Jorge Silva ainda demorou algum tempo a decidir-se pelo tratamento de botox, até ao dia em que as crises se tornaram cada vez mais insuportáveis. “Tinha enxaquecas durante 72 horas. Um dia, entrei consultório dentro e disse à doutora: ‘Já não aguento mais este sofrimento.’” A primeira vez que foi fazer o tratamento estava um pouco apreensivo. Mas correu bem. “Primeiro, administraram-me injeções na testa, na zona das sobrancelhas. Depois, deitei-me de lado, na maca, e comecei a sentir picadelas atrás das orelhas, na nuca e nos ombros”, lembra, acrescentando: “Não senti qualquer tipo de dor, apenas uma sensação de piquinhos.” Meia hora depois já estava a sair do hospital, sem precisar de recobro. Apenas tinha de ter o cuidado de não lavar a cabeça naquele dia e de descansar.
A médica Andreia Costa avisa que estas sensações são normais e que, depois, os doentes acabam por relatar grandes melhorias com este tipo de tratamento.
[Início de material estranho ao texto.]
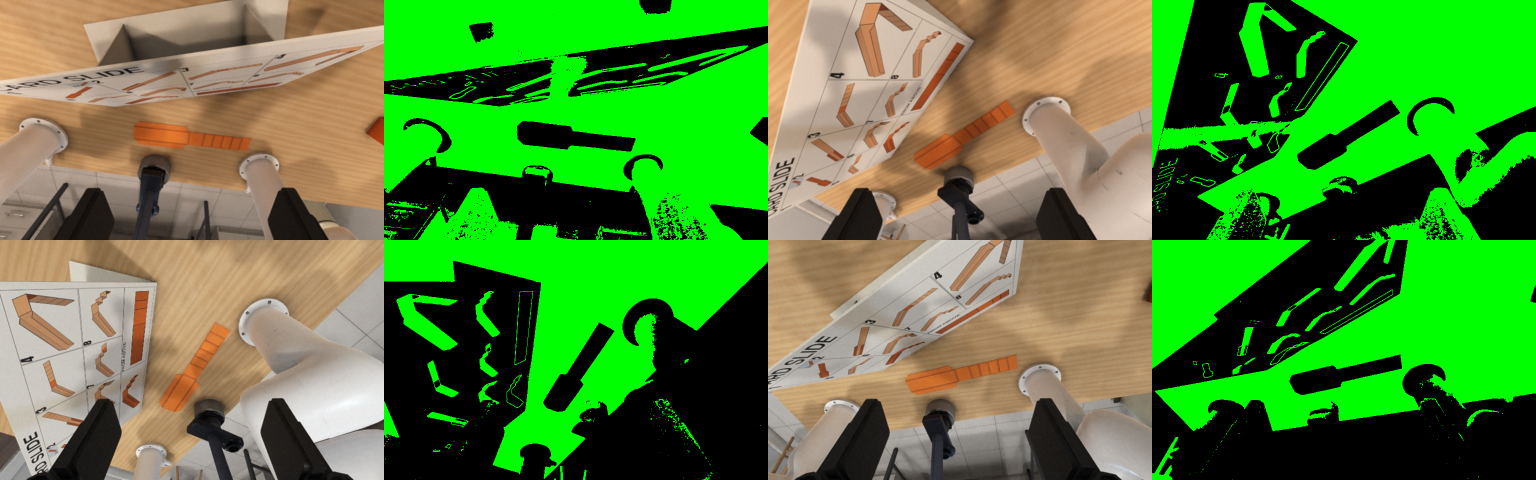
Como acontece com Jorge Silva, que ainda agora não entende o motivo destas dores. “Não fumo. Talvez seja do stresse e de ter deixado de dar aulas de artes marciais.” A neurologista aconselha, por isso, a ter um estilo de vida saudável com uma boa higiene de sono, exercício físico regular e uma alimentação cuidada, para ajudar a prevenir o aparecimento das crises. Como faz Sónia Moreira, que pratica exercício físico, como caminhadas, e tenta evitar determinados alimentos, como queijo e citrinos, que podem acentuar as cefaleias. A neurologista realça que “alguns alimentos têm uma relação mais direta com a enxaqueca” e acrescenta à lista o vinho tinto.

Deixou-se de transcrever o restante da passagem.